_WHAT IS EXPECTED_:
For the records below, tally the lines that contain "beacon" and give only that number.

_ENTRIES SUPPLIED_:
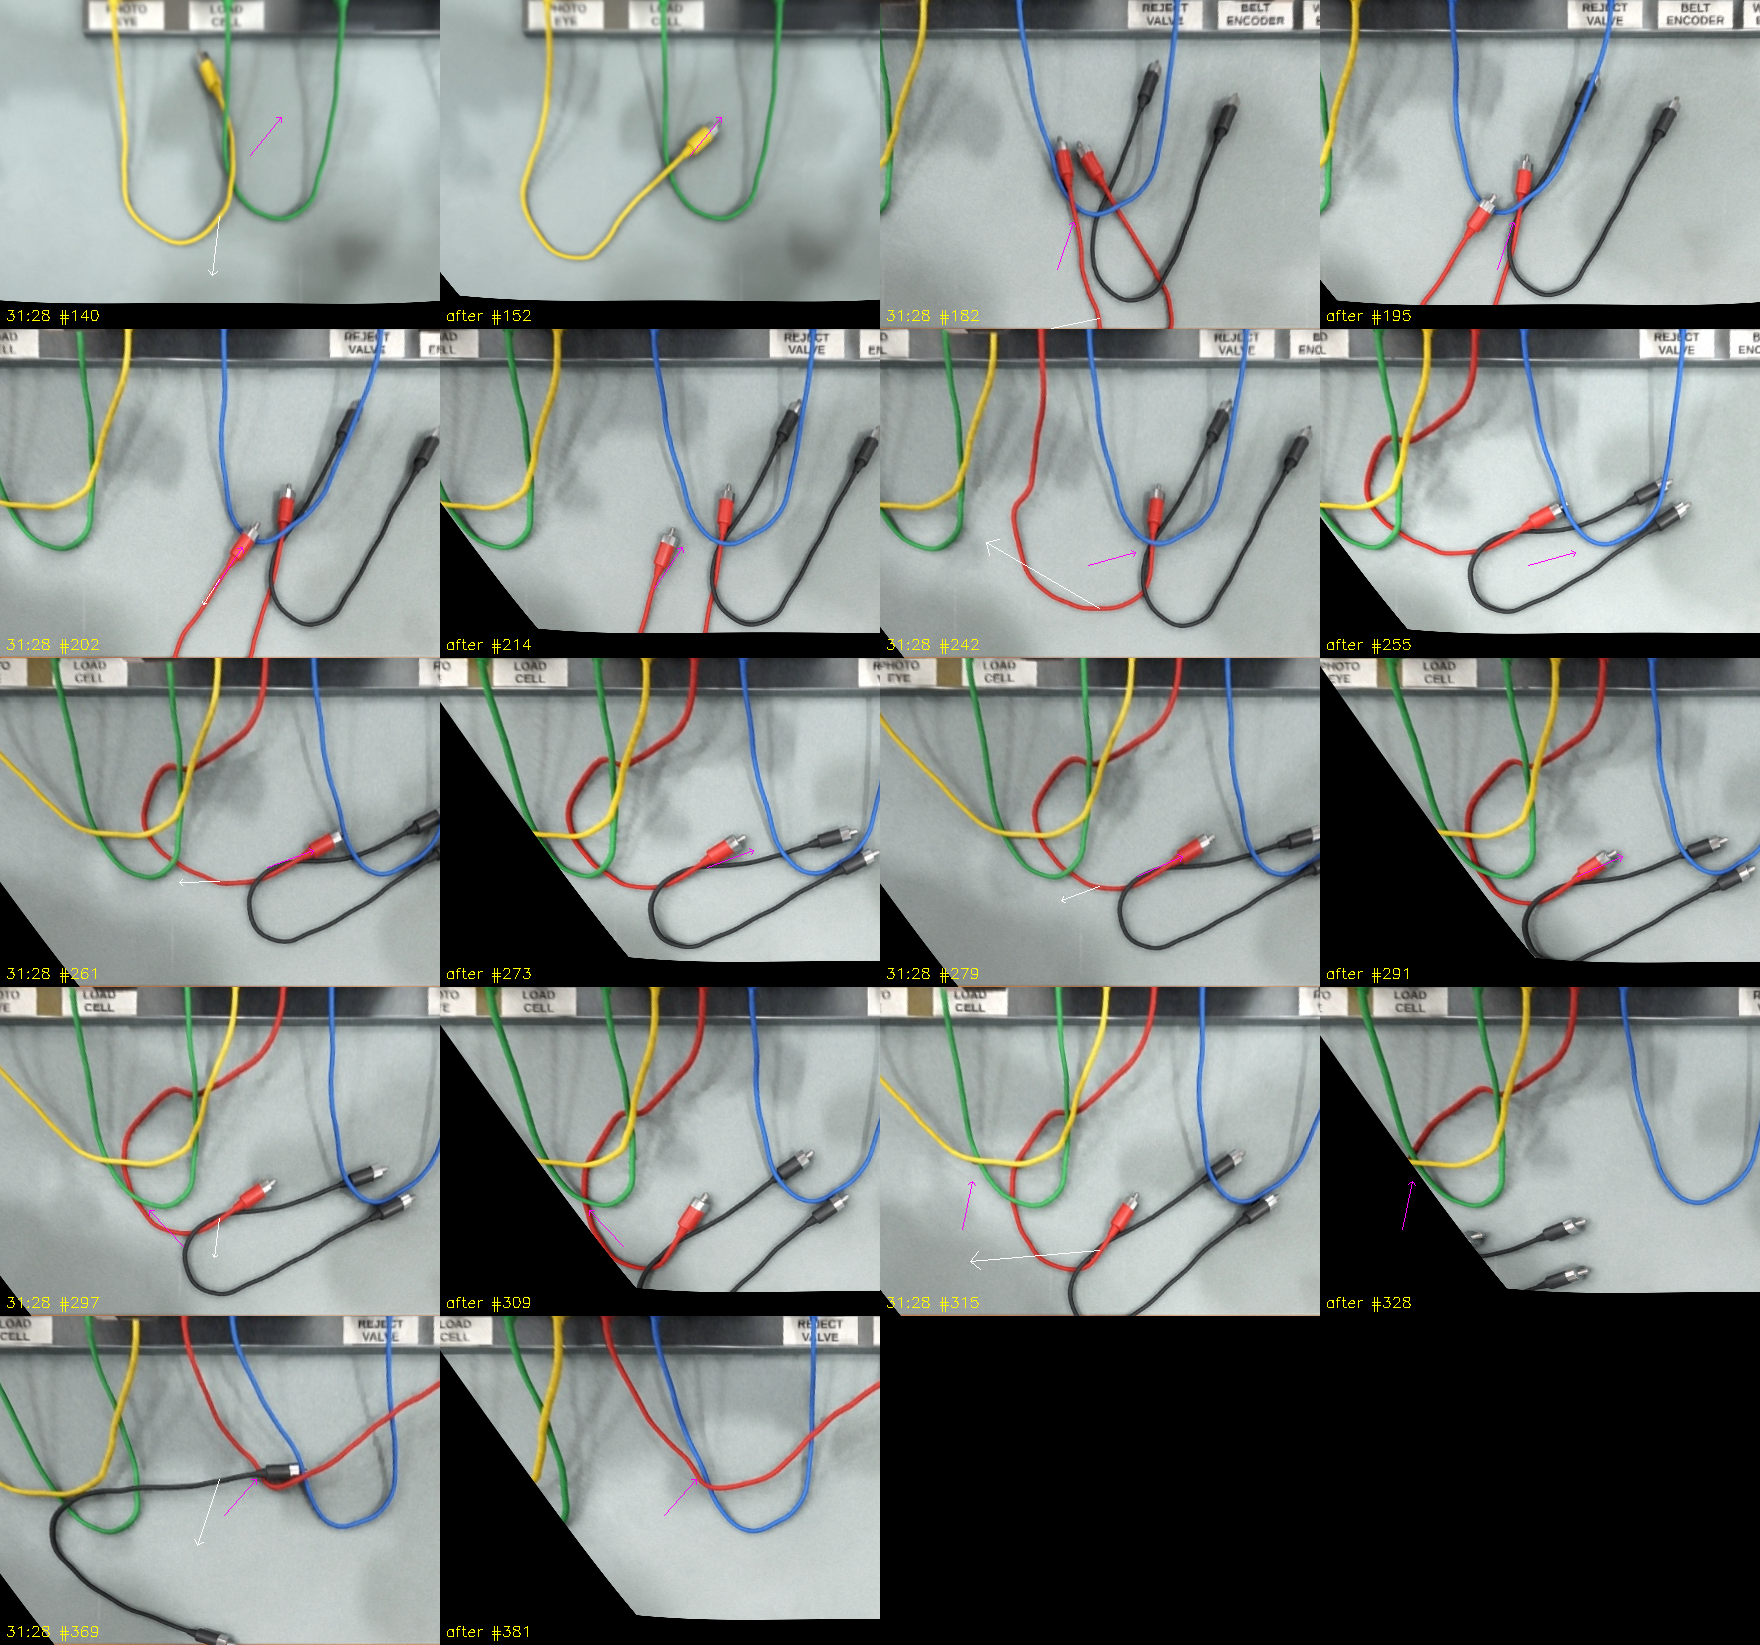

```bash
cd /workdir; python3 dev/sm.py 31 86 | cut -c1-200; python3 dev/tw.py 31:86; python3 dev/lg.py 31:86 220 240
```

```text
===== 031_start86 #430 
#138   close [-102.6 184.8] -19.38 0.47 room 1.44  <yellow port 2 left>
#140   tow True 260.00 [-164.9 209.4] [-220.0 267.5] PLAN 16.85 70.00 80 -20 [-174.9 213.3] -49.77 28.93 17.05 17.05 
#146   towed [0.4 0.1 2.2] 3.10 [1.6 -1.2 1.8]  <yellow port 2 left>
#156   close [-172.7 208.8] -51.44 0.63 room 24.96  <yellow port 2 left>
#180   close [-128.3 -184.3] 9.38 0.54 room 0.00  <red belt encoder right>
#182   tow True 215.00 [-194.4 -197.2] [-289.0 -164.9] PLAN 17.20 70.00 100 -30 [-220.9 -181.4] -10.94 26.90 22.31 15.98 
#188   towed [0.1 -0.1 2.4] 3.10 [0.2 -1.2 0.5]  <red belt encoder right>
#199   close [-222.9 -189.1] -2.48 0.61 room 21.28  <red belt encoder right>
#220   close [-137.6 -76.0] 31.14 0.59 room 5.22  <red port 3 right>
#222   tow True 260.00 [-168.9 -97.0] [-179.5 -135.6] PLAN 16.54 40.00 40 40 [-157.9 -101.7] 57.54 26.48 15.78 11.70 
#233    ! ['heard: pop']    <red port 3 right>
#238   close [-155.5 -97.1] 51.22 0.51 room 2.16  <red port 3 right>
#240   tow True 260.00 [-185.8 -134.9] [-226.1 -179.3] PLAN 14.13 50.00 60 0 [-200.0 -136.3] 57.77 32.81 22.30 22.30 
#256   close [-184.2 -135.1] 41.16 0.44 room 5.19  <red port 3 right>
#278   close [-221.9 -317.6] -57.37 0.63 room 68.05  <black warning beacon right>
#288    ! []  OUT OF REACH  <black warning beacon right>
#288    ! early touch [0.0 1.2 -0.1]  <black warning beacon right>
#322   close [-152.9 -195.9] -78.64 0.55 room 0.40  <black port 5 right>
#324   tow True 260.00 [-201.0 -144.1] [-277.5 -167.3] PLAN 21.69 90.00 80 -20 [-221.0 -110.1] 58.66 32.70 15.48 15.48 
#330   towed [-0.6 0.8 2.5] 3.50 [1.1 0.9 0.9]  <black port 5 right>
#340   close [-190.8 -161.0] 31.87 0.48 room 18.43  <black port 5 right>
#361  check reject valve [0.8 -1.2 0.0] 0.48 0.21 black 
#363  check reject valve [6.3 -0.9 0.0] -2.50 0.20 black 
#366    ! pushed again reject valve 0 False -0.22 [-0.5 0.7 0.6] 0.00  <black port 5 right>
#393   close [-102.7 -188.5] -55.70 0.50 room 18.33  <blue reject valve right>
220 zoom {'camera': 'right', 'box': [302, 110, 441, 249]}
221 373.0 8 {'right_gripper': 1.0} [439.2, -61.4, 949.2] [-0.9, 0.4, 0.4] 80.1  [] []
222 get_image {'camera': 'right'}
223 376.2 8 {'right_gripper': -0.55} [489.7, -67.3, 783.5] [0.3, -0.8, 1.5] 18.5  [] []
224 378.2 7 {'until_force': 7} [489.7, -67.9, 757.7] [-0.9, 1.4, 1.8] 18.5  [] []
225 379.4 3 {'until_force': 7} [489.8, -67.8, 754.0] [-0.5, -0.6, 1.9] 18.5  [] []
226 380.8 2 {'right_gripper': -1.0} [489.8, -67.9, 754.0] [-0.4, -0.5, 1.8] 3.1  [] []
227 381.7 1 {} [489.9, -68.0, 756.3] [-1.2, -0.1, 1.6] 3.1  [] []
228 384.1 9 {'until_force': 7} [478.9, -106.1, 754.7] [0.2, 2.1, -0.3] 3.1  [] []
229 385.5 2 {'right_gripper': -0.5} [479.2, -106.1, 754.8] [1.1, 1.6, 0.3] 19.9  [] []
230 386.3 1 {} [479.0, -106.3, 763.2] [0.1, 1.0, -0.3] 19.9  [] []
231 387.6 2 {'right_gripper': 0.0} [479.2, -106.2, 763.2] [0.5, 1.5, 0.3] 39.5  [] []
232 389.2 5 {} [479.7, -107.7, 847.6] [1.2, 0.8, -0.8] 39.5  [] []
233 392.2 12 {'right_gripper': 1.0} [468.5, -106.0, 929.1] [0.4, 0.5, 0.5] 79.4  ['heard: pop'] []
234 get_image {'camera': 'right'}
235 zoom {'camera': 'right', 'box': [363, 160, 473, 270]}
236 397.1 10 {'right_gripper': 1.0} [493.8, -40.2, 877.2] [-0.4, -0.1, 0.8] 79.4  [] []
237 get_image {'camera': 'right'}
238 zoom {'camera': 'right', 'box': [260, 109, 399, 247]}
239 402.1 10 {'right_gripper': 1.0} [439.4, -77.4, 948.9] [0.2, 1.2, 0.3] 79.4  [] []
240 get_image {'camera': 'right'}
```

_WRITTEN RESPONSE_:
3